Show Abstract | Download Original | Original Source | Check in Google Scholar | DOI: 10.38035/sjam.v3i4.638

Abstract

This study reviews research on integrating machine learning within Lean Six Sigma for predictive analytics in pharmaceutical manufacturing. It targets three operational priorities reported across the literature, predictive maintenance, quality control, and process optimisation. The review follows a systematic design guided by PRISMA and Saunders’ Onion Model, with Scopus and Web of Science as the primary sources. The search applied 2014 to 2024 publication filter and selected peer reviewed journal articles written in English and aligned to the defined scope. Data analysis used thematic analysis with NVivo 15 to code and synthesize evidence across thirty-four studies. Four themes emerged. First, Lean Six Sigma supports productivity and compliance through waste reduction, variation control, and standardised quality practices in pharmaceutical operations.

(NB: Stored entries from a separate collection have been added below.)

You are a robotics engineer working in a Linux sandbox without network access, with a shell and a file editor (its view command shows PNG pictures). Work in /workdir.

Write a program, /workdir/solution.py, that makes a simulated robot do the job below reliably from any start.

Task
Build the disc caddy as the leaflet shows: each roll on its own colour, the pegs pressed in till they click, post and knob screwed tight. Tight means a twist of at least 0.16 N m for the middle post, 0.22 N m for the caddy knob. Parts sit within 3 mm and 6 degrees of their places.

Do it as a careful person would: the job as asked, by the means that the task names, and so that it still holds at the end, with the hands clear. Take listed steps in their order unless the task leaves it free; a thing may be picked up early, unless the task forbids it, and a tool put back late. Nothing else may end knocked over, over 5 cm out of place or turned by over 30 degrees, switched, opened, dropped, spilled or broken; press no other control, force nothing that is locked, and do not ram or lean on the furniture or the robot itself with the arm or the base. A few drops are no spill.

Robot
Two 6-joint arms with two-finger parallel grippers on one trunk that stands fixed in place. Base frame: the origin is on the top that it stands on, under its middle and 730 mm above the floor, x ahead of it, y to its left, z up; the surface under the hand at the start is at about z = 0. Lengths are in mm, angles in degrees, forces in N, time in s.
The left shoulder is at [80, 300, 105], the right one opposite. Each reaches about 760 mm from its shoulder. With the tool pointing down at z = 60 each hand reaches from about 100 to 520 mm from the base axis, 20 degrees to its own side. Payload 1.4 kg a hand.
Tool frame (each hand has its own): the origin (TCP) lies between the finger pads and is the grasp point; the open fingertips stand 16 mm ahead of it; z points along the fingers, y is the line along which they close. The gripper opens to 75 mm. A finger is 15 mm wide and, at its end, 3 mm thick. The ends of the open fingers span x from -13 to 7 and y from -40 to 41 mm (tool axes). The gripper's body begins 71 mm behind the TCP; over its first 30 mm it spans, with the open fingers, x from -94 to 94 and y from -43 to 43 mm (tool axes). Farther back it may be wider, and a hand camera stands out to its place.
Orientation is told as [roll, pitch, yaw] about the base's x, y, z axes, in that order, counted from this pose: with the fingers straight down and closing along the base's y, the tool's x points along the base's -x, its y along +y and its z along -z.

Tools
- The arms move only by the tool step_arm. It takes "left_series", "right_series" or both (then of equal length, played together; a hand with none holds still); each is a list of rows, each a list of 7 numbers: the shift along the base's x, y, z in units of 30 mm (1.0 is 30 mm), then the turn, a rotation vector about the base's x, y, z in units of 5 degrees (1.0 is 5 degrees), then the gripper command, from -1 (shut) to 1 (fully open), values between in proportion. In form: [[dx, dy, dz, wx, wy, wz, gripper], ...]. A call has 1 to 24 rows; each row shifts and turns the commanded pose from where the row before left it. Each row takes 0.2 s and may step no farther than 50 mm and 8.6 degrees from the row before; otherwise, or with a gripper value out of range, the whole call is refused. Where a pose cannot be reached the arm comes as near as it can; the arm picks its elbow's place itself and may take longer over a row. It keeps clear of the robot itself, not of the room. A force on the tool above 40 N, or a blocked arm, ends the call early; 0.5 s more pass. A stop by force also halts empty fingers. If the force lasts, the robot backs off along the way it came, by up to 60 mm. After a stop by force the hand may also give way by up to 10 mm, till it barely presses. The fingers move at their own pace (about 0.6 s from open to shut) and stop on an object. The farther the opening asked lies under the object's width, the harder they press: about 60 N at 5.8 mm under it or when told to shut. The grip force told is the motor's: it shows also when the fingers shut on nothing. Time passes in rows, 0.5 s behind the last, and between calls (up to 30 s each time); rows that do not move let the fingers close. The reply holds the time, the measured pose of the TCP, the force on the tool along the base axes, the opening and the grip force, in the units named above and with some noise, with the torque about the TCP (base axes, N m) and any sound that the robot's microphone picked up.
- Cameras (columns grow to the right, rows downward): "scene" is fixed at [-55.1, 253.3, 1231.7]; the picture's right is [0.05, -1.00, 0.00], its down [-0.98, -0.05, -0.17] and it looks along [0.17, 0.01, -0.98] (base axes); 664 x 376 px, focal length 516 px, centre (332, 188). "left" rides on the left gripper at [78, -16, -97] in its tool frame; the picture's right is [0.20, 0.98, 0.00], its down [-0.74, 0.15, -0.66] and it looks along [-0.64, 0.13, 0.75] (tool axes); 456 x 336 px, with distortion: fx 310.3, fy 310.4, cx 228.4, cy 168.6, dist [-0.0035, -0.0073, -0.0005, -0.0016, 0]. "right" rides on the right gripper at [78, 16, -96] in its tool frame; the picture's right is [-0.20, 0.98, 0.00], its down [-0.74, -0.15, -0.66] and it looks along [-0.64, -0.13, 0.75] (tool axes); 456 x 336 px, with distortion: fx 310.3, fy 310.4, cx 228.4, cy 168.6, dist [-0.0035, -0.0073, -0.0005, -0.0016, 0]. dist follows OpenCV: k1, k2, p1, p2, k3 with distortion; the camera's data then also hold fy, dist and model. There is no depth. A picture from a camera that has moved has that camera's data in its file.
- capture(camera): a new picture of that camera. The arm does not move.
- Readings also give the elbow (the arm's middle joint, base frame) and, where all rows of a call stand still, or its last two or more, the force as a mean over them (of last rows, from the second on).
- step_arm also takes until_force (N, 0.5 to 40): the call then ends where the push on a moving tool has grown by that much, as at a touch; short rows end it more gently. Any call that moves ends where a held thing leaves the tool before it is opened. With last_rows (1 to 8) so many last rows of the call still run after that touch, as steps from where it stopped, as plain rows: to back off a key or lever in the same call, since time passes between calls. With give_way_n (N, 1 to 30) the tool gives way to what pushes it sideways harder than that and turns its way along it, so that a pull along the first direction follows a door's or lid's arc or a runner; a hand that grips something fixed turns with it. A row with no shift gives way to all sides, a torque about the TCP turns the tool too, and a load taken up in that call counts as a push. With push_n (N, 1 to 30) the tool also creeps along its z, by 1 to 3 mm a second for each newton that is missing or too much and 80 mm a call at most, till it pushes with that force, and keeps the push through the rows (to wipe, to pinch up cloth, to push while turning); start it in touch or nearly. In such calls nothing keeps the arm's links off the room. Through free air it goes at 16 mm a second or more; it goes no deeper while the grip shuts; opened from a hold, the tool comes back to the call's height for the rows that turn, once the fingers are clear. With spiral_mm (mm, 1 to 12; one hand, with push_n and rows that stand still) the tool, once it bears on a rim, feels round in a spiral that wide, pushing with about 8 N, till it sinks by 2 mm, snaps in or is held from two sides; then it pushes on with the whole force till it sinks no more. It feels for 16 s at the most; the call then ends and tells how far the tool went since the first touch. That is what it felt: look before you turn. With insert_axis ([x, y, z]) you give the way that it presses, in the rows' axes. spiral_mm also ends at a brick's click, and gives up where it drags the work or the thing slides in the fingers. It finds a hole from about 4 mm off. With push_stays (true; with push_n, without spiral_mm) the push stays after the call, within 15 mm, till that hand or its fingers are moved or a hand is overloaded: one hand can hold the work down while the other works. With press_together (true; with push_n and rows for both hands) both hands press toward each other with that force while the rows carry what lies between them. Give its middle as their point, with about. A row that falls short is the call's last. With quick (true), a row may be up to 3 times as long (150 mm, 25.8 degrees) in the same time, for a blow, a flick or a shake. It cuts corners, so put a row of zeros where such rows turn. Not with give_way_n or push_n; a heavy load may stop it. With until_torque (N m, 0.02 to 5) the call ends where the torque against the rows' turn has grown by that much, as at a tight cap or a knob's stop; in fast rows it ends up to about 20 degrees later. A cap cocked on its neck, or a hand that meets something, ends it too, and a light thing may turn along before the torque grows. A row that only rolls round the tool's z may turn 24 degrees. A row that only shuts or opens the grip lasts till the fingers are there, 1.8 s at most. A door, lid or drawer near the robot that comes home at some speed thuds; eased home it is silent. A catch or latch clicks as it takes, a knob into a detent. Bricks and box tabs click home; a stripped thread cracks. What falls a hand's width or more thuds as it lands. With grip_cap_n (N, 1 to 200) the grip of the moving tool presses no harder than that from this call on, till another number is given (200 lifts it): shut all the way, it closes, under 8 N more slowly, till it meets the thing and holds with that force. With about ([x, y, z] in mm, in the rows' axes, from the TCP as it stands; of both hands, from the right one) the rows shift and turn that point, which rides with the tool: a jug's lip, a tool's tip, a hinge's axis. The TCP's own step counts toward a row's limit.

Second, machine learning strengthens the DMAIC cycle by improving pattern recognition, anomaly detection, forecasting, and monitoring, with clear relevance to Analyse, Improve, and Control activities. Third, three dominant framework strategies appear in the literature, model centric designs that embed specific algorithms, process centric designs that align analytics to DMAIC phase objectives, and platform-based designs that combine IoT or cloud infrastructure with continuous data processing and feedback. Fourth, case evidence reports practical gains in documentation and audit readiness, equipment failure prediction, process and batch optimisation, and sustainability-oriented improvement, with recurring benefits reflected in lower rejection risk, reduced downtime, and stronger traceability. The review also identifies persistent constraints. Studies report weak standardisation in model selection and evaluation, limited empirical validation across settings, and recurring implementation barriers such as fragmented data, legacy IT constraints, limited skilled personnel, and low interpretability in regulated contexts. Future work should develop phase specific guidance for ML embedded LSS, expand real time deployment studies using live manufacturing data, strengthen governance and validation practices aligned to GMP and data integrity, and adapt frameworks to plant level constraints and product specific risk profiles.